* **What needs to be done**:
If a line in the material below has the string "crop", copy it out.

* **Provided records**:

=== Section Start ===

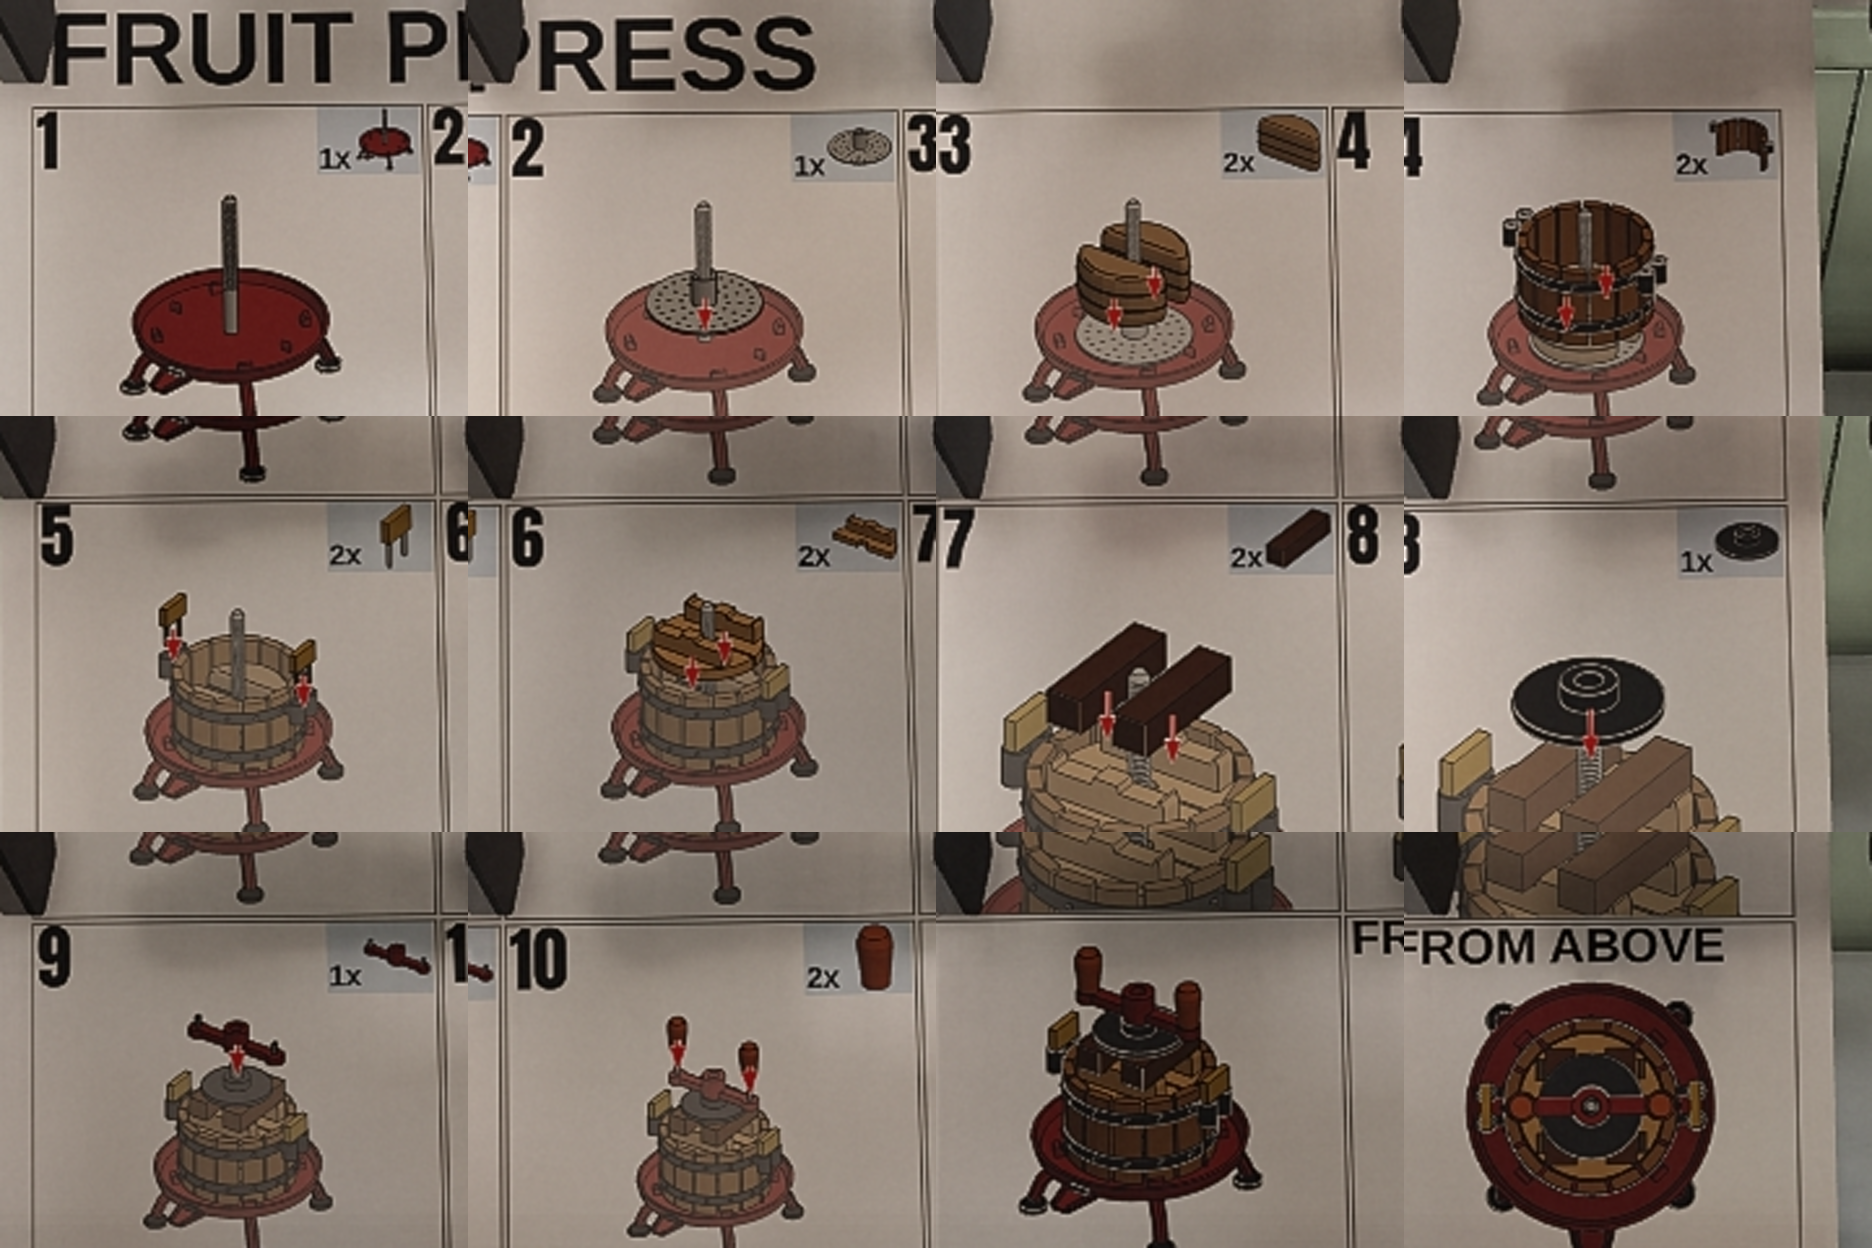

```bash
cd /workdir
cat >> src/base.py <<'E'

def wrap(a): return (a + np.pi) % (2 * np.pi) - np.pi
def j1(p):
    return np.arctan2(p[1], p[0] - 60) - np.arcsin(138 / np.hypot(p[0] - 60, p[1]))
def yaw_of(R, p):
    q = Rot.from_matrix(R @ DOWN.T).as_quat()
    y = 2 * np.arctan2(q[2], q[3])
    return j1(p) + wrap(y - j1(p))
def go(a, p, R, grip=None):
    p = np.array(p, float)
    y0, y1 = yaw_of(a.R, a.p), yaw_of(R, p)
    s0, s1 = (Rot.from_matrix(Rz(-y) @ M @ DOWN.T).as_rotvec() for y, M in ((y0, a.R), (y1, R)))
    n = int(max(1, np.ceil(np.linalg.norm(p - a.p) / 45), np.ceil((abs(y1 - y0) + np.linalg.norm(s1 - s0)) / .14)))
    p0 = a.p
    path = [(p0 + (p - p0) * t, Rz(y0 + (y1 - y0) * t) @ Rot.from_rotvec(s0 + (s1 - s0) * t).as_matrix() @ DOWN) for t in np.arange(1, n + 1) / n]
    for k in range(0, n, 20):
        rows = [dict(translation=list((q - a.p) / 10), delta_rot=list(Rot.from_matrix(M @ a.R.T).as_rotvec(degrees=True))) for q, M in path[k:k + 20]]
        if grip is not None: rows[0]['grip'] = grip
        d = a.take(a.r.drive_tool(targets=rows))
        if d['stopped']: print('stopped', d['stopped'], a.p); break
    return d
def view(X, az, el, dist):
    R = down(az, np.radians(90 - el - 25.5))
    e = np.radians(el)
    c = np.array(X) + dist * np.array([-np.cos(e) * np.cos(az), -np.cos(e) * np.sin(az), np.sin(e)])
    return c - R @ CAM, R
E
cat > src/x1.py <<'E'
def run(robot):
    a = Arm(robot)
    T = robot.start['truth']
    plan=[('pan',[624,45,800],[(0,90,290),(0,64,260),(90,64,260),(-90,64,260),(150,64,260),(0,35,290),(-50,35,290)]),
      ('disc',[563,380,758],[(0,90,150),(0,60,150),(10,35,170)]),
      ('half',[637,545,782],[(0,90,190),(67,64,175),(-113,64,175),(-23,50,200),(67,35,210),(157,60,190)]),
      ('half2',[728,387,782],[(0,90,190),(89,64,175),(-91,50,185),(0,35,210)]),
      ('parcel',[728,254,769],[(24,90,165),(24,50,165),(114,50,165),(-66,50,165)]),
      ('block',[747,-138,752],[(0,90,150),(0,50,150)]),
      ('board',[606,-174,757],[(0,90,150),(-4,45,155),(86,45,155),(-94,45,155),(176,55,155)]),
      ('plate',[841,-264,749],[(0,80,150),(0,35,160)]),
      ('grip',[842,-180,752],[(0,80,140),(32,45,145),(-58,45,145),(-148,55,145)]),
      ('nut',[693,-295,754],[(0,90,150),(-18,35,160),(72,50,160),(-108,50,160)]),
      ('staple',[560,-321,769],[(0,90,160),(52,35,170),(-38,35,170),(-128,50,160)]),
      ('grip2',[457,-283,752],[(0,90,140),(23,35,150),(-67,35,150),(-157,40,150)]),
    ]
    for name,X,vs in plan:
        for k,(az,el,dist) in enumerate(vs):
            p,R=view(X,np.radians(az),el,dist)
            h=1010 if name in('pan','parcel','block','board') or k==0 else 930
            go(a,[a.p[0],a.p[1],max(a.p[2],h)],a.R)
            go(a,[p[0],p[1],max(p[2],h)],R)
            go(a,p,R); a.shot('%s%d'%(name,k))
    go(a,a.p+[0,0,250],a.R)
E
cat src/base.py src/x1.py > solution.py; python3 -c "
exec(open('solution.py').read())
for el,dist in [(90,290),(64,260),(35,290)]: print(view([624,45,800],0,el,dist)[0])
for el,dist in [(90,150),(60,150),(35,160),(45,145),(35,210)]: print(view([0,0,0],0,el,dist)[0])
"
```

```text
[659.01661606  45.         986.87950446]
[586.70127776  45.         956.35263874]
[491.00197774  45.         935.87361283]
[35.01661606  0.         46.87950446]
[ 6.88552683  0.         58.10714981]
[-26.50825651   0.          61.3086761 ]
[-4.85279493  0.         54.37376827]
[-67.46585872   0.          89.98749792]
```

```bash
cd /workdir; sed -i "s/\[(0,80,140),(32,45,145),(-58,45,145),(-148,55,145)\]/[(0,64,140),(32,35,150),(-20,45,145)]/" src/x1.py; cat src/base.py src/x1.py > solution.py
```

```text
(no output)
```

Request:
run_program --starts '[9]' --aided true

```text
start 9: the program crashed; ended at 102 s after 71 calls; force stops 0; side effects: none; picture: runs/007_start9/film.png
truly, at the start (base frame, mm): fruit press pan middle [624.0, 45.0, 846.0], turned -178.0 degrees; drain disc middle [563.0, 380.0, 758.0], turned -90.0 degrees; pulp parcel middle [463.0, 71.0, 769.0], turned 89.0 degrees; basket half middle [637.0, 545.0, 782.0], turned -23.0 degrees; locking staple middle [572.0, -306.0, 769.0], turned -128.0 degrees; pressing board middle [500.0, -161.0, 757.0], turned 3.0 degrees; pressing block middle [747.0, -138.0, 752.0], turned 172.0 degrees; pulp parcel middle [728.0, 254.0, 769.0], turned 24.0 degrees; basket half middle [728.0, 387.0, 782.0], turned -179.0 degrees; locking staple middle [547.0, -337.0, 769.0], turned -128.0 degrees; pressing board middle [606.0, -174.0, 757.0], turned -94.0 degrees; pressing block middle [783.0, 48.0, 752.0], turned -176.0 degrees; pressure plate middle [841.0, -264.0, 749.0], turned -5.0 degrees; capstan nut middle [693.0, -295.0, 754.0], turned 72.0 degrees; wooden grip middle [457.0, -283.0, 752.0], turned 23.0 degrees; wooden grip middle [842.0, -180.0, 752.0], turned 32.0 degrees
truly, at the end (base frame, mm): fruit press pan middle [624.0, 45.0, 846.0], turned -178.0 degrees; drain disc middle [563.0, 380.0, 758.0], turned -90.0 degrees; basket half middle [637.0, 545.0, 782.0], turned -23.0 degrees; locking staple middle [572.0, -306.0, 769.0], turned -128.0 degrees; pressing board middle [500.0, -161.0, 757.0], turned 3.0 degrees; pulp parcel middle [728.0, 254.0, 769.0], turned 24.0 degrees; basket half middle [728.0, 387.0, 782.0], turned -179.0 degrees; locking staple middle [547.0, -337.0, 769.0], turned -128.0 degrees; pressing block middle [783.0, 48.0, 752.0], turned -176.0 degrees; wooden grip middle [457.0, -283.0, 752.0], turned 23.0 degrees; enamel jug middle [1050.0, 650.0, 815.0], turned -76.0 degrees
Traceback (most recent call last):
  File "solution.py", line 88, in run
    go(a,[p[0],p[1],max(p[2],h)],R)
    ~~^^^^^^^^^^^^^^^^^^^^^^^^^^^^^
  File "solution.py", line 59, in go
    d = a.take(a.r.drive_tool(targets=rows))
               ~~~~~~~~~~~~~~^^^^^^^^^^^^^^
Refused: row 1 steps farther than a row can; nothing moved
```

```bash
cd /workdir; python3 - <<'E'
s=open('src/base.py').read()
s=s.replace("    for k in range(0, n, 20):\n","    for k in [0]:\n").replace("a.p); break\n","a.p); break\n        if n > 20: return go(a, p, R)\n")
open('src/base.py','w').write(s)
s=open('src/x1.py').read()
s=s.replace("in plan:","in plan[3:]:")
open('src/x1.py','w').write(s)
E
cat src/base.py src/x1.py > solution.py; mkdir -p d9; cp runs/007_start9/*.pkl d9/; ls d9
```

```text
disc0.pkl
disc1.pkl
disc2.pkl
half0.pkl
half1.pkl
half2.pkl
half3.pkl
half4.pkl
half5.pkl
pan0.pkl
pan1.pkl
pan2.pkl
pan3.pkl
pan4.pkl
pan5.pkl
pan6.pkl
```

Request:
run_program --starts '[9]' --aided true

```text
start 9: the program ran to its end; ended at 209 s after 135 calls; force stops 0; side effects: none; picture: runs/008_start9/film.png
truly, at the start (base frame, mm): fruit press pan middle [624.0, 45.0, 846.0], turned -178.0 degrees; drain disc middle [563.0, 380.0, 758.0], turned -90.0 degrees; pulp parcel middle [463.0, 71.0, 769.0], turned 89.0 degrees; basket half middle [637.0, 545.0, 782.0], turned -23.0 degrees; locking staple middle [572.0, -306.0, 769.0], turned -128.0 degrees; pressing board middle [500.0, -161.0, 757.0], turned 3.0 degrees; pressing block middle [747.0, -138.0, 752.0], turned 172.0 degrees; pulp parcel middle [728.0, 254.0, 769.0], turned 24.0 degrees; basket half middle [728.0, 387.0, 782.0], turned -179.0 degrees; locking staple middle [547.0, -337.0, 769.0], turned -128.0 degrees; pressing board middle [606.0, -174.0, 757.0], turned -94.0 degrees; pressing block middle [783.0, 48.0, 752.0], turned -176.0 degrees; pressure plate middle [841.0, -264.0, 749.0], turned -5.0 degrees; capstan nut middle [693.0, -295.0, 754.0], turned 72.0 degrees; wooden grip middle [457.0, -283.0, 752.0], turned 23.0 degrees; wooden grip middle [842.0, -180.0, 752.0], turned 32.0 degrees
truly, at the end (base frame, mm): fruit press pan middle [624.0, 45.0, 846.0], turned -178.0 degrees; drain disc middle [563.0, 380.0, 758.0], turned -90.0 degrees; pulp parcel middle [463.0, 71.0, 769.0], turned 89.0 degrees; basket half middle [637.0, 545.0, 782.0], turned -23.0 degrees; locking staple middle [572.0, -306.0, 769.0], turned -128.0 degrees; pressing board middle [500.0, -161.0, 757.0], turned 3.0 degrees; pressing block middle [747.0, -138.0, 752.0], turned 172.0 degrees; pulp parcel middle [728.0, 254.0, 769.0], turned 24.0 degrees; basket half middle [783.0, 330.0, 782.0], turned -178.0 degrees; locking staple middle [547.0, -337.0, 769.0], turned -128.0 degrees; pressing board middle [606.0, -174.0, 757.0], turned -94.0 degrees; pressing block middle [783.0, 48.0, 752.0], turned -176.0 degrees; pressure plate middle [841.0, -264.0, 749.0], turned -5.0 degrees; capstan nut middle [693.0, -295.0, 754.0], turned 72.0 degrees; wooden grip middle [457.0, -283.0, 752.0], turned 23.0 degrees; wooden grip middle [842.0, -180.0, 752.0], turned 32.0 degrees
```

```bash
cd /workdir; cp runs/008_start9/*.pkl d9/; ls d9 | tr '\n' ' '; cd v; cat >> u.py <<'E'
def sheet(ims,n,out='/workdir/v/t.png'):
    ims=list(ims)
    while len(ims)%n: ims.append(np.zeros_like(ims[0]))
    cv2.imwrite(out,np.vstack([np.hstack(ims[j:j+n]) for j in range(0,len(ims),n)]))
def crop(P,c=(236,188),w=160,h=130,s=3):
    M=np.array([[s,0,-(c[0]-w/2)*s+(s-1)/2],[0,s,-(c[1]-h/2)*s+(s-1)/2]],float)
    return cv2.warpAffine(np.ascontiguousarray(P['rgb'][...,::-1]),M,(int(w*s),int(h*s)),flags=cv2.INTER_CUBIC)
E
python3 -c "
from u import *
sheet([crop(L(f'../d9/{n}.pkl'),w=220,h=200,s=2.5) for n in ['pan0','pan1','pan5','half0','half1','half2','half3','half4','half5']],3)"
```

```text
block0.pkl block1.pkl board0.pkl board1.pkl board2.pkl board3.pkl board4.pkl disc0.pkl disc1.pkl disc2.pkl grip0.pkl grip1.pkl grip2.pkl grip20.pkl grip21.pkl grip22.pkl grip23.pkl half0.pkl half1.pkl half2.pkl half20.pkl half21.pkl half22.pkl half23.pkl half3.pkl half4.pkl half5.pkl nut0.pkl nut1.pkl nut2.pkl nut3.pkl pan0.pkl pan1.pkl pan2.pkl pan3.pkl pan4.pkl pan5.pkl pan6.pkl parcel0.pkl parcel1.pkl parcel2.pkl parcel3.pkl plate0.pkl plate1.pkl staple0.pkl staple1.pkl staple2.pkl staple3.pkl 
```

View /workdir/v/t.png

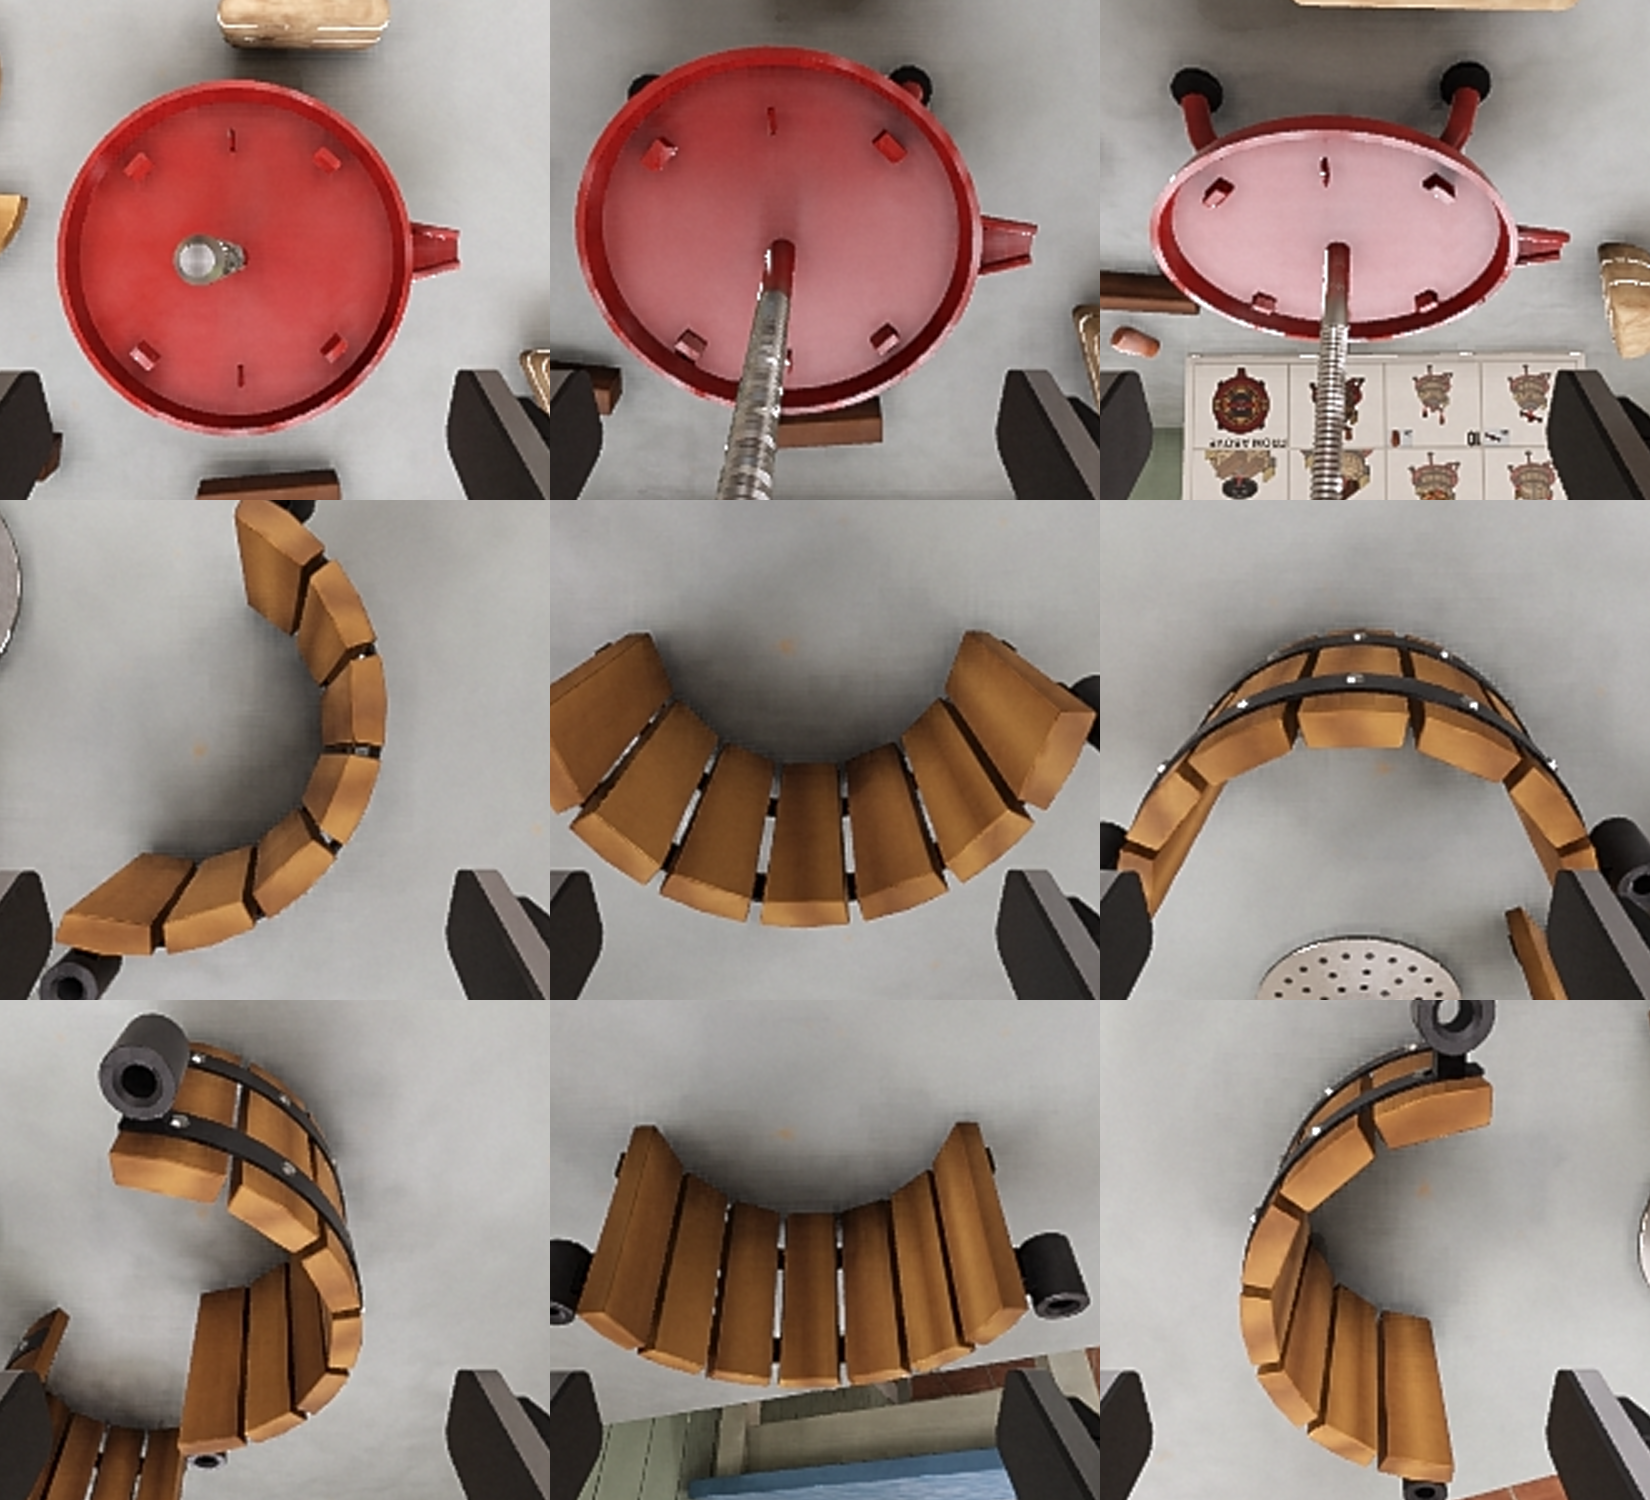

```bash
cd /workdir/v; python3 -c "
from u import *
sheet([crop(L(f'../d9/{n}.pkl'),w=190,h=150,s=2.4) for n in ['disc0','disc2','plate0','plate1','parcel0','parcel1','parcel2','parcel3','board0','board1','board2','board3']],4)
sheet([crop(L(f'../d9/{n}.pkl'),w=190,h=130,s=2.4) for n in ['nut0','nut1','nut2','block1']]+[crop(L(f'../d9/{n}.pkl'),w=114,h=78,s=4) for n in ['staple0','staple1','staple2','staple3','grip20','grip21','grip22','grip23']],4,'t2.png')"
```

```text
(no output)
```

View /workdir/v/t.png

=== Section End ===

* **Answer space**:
def crop(P,c=(236,188),w=160,h=130,s=3):
sheet([crop(L(f'../d9/{n}.pkl'),w=220,h=200,s=2.5) for n in ['pan0','pan1','pan5','half0','half1','half2','half3','half4','half5']],3)"
sheet([crop(L(f'../d9/{n}.pkl'),w=190,h=150,s=2.4) for n in ['disc0','disc2','plate0','plate1','parcel0','parcel1','parcel2','parcel3','board0','board1','board2','board3']],4)
sheet([crop(L(f'../d9/{n}.pkl'),w=190,h=130,s=2.4) for n in ['nut0','nut1','nut2','block1']]+[crop(L(f'../d9/{n}.pkl'),w=114,h=78,s=4) for n in ['staple0','staple1','staple2','staple3','grip20','grip21','grip22','grip23']],4,'t2.png')"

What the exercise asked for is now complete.